I am a traveler-writer who learned life not behind a desk, but in the field, on the road, and through people.
I worked for nearly 25 years within corporate structures and holdings. I experienced firsthand how systems function, how decisions are made, and how labor is valued—or ignored.
After retirement, I did not step aside. For another 15 years, I continued my journey as an entrepreneur. I took risks, I won, I lost—but I always produced. For me, retirement is not withdrawing from life; it is the time to share accumulated experience.
Throughout my life, I have been in 21 countries and 60 cities. From Japan to Africa, from Western Europe to the Balkans, I observed how people live, what they hold onto, and what keeps them standing.
Within Türkiye, I traveled across 50 provinces and more than 300 districts and villages. I sat in coffeehouses, walked through markets, talked in fields, and listened in cities. That is why my writing comes not from maps, but from life itself.
For a period, I worked as a manager on an airport construction project in Niger. Between 1991 and 1992, I witnessed the difficult years in Belarus during the collapse of the Soviet Union.

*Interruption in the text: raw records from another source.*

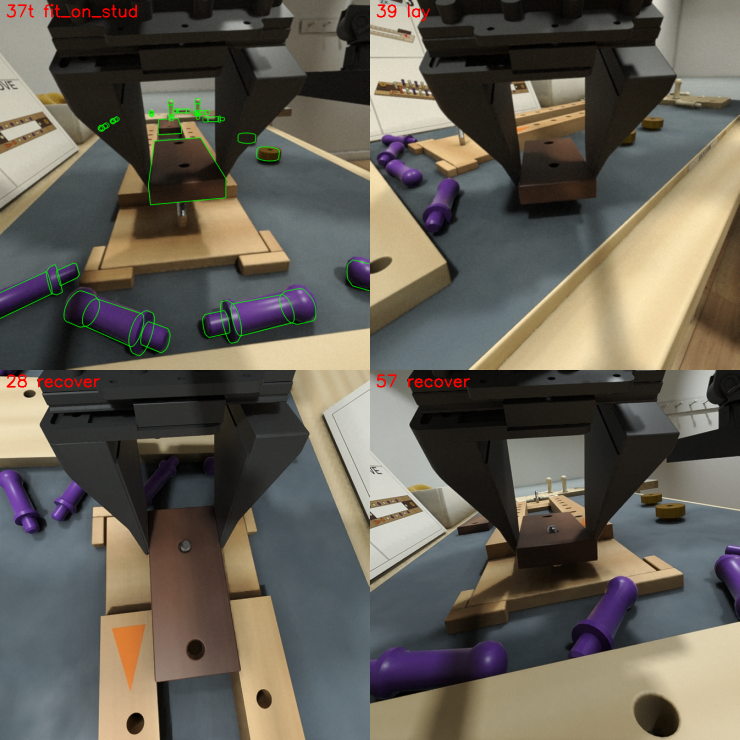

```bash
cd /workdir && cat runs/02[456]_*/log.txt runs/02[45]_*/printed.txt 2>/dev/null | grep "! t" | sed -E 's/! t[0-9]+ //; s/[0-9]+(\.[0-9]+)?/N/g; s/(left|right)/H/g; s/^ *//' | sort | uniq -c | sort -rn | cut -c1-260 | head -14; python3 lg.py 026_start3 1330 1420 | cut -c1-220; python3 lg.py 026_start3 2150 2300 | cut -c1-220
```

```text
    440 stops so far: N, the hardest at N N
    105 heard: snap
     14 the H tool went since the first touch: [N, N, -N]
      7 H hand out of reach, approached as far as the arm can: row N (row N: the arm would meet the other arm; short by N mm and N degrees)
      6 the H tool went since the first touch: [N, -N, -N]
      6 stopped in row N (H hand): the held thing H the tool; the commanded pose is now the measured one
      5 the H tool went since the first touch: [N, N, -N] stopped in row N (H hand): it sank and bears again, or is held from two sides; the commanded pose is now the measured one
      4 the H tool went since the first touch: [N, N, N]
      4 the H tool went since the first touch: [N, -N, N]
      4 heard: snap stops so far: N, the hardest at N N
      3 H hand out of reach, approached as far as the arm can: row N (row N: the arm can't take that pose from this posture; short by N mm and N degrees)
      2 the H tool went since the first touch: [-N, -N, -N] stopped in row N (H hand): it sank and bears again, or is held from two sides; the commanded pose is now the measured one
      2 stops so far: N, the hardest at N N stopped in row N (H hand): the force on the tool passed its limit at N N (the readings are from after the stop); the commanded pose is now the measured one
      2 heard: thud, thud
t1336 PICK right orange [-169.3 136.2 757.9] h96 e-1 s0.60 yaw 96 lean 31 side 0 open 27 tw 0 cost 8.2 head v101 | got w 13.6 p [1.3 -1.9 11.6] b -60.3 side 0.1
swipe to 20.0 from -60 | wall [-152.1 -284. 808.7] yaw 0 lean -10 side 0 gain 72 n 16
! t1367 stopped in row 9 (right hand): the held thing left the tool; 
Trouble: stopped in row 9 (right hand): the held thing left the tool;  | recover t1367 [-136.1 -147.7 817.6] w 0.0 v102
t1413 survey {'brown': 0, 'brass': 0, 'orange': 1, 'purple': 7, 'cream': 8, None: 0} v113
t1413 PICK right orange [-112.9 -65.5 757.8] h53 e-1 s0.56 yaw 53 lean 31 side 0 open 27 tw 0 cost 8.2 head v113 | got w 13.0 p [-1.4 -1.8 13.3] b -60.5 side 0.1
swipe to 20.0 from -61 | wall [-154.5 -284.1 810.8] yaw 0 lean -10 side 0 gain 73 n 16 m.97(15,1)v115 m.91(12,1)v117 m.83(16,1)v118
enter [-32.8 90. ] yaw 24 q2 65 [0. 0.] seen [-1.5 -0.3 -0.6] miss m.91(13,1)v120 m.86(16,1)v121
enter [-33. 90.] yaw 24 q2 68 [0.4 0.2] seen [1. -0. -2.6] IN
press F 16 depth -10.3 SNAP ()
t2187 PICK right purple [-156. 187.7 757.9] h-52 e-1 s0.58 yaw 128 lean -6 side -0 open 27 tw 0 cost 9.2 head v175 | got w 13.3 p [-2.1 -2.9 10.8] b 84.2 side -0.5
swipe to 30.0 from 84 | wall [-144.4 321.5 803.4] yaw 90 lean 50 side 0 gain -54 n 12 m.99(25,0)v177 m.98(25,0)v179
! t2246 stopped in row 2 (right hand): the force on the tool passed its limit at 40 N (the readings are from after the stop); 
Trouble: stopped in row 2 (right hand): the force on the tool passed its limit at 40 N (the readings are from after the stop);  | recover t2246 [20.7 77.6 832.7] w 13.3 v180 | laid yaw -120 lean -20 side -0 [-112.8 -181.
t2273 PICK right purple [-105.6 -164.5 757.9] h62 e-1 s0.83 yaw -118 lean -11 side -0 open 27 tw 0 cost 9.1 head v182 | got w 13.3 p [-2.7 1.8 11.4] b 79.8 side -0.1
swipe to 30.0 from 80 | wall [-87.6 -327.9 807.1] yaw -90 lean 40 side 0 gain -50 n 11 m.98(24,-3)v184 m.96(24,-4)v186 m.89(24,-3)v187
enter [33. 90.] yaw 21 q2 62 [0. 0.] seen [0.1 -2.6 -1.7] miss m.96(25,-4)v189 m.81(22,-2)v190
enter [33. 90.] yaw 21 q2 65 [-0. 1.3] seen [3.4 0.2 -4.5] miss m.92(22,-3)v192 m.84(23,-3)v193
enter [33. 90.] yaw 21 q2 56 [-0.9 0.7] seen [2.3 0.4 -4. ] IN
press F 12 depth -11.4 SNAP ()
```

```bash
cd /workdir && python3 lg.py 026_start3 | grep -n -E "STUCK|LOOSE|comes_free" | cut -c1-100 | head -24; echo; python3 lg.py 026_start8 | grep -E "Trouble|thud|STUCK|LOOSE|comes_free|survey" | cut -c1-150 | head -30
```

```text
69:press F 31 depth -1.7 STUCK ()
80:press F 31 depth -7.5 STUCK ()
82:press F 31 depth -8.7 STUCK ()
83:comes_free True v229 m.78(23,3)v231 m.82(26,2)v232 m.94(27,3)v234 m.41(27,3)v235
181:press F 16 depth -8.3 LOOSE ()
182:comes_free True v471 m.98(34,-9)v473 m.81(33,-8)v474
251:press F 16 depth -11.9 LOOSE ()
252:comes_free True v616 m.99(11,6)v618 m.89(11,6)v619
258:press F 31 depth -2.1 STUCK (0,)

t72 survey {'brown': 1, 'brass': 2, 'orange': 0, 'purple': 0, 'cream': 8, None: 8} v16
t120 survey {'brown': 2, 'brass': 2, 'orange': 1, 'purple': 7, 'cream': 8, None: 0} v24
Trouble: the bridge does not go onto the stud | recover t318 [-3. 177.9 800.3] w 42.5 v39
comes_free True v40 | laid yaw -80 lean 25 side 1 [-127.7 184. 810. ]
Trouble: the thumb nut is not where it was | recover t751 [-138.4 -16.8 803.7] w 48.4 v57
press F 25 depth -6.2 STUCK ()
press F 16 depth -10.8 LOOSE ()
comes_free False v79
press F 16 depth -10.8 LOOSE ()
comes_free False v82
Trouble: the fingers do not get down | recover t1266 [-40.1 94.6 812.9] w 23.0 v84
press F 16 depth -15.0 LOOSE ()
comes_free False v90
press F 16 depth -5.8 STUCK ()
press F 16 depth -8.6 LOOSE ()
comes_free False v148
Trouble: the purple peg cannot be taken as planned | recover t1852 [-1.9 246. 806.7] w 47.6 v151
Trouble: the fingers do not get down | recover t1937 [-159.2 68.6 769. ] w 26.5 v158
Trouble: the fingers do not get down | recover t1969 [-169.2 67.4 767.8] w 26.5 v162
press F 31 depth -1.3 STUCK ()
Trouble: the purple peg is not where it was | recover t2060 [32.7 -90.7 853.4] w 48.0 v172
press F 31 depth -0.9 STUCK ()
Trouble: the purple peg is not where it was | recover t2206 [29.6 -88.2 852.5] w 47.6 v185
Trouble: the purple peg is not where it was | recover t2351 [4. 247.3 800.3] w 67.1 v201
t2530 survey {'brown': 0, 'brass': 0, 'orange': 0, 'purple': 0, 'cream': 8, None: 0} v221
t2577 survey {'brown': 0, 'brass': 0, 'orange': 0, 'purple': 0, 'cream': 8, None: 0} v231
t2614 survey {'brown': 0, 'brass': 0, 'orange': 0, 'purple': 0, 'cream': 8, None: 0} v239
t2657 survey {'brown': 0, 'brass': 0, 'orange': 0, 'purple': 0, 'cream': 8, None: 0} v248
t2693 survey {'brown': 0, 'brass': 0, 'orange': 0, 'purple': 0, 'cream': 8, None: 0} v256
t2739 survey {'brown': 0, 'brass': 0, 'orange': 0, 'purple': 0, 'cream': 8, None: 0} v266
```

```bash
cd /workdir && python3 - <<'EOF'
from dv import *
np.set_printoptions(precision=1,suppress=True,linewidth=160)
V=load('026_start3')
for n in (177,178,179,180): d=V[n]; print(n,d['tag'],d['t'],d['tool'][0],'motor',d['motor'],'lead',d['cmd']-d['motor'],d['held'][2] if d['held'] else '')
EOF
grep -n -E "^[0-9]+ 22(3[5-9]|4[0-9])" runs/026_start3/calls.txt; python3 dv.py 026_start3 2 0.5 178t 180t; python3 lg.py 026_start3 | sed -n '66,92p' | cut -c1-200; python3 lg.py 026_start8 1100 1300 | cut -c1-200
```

I am still in contact with friends from those regions. These experiences taught me one thing: although geography changes, human concerns, dignity, and expectations remain remarkably similar.
In my personal life, I have been married for 33 years and am the father of two children. As a family, we traveled extensively both domestically and abroad, discovering the world together. My elder son is a senior engineer, my younger son works in tourism management. Both live and work abroad and have each visited nearly 20 countries. My wife is a chemist and retired.
We are a closely connected family that values solidarity. The balance, patience, and sense of conscience felt in my writing stem partly from this foundation.
On this blog, I write about:
Türkiye’s economic and social realities,
retirement, work, and entrepreneurship,
justice, hope, and despair,
and comparative observations from someone who has seen the world,
in a sincere, simple, and unembellished manner.
My aim is not to offend anyone, but to make reality visible.
Because sometimes problems remain unsolved not because they are unspoken, but because they are spoken from the wrong place.